Le vice-ministre, Hossein Amir-Abdollahian, chargé des affaires arabes et africaines, doit participer à Jeddah à une réunion extraordinaire d'une journée organisée par l’Organisation de la Coopération Islamique (ACI) pour tenter de trouver une solution à la guerre au Yémen.
C’est la première fois que Téhéran et Riyad vont dialoguer sur ce sujet depuis l’offensive aérienne de l’Arabie saoudite et de plusieurs autres nations arabes pour contrer la progression des miliciens chiites d’Ansarullah. 

Al-Hazm (province de Jawf) bombardé
Quelques heures après la prise de la ville d’al-Hazm par les miliciens chiites d’Ansarullah, dimanche 14 juin,  l’aviation saoudienne a bombardé la ville.
Des dizaines de raids ont également visé les régions à Sanaa, la province d'Amrane, plus au nord, et celles de Hajja et de Saada, près de la frontière saoudienne, ainsi que la ville portuaire d’Aden (sud).

Marib (centre du pays)
Les miliciens chiites se sont également emparés de la base militaire de Nakhla dans la province pétrolière de Marib.
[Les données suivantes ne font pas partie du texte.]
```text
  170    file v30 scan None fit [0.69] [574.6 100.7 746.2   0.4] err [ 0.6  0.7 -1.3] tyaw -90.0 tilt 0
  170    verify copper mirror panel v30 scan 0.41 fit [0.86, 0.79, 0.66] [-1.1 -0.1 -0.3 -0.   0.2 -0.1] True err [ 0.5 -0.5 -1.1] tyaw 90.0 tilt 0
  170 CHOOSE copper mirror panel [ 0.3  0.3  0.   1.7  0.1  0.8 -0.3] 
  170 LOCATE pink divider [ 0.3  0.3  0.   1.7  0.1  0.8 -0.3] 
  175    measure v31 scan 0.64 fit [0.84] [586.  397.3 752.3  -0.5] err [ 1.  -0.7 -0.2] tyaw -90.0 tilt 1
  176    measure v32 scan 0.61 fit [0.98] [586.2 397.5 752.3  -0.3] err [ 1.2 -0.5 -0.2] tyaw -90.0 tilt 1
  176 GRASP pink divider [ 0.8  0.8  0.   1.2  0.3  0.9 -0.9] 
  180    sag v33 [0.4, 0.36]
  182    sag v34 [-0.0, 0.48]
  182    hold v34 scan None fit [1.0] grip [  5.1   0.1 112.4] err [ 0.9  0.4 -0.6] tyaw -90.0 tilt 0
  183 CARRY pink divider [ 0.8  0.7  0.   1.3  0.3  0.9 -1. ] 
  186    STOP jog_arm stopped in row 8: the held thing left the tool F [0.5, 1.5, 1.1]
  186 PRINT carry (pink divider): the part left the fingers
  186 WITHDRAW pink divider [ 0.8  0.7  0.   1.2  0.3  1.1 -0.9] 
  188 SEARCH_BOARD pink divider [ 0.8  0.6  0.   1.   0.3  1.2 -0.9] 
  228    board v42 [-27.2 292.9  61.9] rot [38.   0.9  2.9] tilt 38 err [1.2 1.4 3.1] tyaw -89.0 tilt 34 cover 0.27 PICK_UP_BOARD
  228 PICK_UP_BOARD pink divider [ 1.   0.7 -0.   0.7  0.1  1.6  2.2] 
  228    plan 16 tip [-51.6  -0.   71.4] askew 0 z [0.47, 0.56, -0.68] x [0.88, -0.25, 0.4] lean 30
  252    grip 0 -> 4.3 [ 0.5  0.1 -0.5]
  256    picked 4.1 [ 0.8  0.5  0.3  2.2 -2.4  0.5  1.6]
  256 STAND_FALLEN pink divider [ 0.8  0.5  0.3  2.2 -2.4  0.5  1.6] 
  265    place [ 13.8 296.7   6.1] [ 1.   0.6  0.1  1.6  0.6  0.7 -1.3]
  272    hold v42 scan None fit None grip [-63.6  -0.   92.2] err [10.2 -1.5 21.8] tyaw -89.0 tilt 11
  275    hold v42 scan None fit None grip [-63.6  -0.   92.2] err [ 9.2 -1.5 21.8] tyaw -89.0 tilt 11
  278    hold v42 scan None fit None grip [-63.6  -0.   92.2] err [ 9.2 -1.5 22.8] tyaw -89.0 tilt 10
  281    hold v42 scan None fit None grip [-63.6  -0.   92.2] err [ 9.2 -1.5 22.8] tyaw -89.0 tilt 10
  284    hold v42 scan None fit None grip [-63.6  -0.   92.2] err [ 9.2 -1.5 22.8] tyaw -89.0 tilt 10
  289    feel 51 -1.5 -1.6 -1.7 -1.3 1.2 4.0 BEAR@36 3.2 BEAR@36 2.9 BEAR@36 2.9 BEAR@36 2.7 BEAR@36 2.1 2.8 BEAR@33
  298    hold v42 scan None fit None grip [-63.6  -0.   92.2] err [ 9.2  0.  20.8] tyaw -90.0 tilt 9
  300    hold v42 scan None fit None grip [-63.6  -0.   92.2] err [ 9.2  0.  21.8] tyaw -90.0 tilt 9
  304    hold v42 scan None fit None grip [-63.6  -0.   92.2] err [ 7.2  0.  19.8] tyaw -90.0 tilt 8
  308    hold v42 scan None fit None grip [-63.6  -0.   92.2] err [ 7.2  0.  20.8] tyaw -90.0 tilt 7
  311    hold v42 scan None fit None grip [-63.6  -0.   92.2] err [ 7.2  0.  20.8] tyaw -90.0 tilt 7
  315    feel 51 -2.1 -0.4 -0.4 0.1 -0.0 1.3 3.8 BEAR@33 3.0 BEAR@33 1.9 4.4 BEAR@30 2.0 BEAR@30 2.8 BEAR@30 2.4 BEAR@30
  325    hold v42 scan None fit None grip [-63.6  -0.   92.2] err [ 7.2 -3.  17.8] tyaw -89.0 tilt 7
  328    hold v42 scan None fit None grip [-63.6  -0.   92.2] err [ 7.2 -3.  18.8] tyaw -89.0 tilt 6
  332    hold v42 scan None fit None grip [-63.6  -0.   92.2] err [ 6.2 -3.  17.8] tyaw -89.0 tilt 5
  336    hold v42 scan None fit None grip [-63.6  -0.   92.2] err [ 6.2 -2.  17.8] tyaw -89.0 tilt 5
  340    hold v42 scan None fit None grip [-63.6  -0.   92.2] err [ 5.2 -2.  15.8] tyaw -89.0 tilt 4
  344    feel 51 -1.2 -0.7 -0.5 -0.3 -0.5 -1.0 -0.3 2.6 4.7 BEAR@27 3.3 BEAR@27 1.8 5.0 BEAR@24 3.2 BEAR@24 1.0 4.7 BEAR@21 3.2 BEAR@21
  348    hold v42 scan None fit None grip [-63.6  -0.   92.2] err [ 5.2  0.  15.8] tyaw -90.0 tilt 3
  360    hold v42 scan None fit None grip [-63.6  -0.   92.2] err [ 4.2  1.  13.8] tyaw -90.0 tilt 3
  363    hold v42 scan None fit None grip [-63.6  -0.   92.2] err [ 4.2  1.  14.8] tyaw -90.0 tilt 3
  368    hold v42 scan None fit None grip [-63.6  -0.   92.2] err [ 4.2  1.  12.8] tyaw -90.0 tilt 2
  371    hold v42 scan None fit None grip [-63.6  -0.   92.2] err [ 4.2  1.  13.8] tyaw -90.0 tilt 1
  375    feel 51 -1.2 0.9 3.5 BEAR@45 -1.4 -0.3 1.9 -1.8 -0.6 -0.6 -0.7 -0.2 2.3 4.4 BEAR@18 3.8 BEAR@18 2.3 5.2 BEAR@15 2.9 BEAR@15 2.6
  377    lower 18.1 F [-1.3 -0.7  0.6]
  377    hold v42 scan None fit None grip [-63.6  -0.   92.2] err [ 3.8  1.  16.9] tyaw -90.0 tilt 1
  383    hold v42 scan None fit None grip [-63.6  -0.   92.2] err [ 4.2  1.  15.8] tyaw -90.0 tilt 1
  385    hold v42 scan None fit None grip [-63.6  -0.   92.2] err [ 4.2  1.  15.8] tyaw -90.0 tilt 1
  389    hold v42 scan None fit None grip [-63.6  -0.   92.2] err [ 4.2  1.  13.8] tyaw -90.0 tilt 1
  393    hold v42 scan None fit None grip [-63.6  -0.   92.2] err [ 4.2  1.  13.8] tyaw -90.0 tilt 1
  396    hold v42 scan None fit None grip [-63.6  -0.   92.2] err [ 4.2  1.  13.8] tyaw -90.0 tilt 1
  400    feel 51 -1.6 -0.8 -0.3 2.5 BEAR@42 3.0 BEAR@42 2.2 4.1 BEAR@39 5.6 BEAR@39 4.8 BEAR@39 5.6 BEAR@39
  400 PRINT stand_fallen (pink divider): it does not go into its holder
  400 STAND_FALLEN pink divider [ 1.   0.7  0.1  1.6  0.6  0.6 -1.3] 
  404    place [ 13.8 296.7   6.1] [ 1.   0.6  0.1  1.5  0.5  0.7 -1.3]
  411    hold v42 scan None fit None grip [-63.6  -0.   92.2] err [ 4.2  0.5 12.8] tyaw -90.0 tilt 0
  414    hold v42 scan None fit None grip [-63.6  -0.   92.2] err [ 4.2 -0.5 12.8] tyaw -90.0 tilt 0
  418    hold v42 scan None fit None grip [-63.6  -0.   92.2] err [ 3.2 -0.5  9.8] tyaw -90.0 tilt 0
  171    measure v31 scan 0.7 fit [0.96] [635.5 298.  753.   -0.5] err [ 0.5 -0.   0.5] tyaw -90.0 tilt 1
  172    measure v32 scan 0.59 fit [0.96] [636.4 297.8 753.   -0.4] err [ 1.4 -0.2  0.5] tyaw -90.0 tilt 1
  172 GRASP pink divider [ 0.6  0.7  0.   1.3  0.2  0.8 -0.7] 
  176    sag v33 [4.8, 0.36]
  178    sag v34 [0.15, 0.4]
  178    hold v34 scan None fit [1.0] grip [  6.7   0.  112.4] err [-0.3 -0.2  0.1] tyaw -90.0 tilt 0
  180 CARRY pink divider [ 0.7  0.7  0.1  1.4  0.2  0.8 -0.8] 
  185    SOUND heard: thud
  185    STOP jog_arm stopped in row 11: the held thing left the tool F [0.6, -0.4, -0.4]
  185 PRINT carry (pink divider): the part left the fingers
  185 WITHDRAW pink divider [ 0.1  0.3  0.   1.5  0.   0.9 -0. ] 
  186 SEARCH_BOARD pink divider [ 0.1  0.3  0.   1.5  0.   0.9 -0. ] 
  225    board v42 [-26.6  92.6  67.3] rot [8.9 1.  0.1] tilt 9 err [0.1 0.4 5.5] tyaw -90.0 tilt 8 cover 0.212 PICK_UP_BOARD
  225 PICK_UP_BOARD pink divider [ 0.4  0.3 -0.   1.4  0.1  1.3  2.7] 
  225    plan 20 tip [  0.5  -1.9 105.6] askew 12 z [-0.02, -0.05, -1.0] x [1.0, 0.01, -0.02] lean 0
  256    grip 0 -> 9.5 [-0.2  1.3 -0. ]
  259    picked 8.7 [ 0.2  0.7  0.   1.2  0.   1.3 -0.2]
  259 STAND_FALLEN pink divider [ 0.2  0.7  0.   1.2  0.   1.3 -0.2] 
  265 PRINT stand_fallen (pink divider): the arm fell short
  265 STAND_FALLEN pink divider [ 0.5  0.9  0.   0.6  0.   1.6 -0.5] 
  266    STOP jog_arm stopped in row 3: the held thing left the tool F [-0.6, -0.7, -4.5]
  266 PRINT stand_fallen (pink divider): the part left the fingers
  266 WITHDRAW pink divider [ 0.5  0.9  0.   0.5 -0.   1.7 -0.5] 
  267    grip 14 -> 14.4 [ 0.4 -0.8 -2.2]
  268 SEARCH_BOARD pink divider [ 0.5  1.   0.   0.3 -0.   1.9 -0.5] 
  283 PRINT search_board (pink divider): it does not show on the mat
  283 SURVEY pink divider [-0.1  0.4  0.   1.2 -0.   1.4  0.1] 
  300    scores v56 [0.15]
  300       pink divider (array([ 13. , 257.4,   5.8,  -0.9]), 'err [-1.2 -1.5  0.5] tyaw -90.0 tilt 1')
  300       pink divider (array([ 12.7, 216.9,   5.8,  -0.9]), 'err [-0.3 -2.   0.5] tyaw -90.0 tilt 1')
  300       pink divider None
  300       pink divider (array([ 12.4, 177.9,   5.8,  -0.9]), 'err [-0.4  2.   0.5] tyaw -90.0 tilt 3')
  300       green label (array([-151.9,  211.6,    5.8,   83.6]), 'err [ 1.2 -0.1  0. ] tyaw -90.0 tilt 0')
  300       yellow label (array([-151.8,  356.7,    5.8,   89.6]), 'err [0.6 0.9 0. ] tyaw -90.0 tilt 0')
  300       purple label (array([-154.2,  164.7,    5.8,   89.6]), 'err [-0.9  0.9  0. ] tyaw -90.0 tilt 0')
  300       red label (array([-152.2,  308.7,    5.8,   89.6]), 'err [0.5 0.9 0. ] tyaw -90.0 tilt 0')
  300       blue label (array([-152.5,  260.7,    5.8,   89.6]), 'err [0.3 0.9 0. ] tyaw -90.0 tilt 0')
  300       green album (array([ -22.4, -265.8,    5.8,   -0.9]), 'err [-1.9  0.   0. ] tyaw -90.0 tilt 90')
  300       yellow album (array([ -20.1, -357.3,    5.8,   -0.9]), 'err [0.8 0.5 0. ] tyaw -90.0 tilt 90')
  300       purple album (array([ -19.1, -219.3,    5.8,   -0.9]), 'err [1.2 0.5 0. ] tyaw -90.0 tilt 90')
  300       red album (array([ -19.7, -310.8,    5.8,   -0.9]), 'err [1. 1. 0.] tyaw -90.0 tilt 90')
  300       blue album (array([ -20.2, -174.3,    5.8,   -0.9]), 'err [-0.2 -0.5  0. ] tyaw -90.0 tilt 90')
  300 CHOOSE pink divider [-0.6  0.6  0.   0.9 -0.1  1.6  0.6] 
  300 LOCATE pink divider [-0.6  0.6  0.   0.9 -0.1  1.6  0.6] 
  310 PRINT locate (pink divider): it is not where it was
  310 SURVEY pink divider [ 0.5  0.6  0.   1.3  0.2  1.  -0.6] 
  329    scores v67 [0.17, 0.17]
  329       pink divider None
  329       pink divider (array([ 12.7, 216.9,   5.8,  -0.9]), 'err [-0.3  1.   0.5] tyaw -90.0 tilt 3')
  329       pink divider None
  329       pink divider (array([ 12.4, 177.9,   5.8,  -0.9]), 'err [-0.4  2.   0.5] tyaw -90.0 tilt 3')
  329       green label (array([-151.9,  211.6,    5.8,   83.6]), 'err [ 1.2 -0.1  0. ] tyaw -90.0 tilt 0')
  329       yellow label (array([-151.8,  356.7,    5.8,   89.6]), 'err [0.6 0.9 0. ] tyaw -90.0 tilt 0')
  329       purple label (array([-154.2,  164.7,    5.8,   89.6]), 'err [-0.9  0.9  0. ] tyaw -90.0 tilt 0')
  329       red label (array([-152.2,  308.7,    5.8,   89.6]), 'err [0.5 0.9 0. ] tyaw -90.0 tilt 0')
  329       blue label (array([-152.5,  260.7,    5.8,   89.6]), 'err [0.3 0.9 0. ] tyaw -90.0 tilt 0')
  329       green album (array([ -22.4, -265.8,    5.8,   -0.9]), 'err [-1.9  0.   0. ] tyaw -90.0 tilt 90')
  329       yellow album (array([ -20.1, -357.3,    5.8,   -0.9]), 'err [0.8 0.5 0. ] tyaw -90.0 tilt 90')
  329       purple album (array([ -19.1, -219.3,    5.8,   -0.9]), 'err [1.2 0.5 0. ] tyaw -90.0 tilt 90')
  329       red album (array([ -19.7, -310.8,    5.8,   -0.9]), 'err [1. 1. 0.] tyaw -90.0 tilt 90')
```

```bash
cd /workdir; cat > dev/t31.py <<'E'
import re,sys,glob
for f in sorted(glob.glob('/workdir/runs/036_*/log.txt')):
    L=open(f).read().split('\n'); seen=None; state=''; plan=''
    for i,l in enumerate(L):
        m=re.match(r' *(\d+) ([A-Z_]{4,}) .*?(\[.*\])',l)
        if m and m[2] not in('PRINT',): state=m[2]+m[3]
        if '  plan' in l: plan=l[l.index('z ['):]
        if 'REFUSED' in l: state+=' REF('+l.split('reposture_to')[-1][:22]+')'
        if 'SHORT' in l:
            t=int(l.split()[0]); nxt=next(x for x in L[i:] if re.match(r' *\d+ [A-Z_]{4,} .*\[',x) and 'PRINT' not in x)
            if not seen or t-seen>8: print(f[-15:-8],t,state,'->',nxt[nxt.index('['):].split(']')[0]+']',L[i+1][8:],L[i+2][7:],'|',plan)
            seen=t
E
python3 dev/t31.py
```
Des tribus saoudiennes de Yam et Najran critiquent l’intervention au Yémen
Dans un communiqué signé par Cheikh Aziz ben Mahzel al-Soukour au nom des tribus saoudiennes de Yam et Najran, les tribus ont condamné l’intervention militaire de l’Arabie saoudite au Yémen. Il s’agit là d’une déclaration inouïe en Arabie saoudite qu’on a du mal, pour l’instant, à interpréter.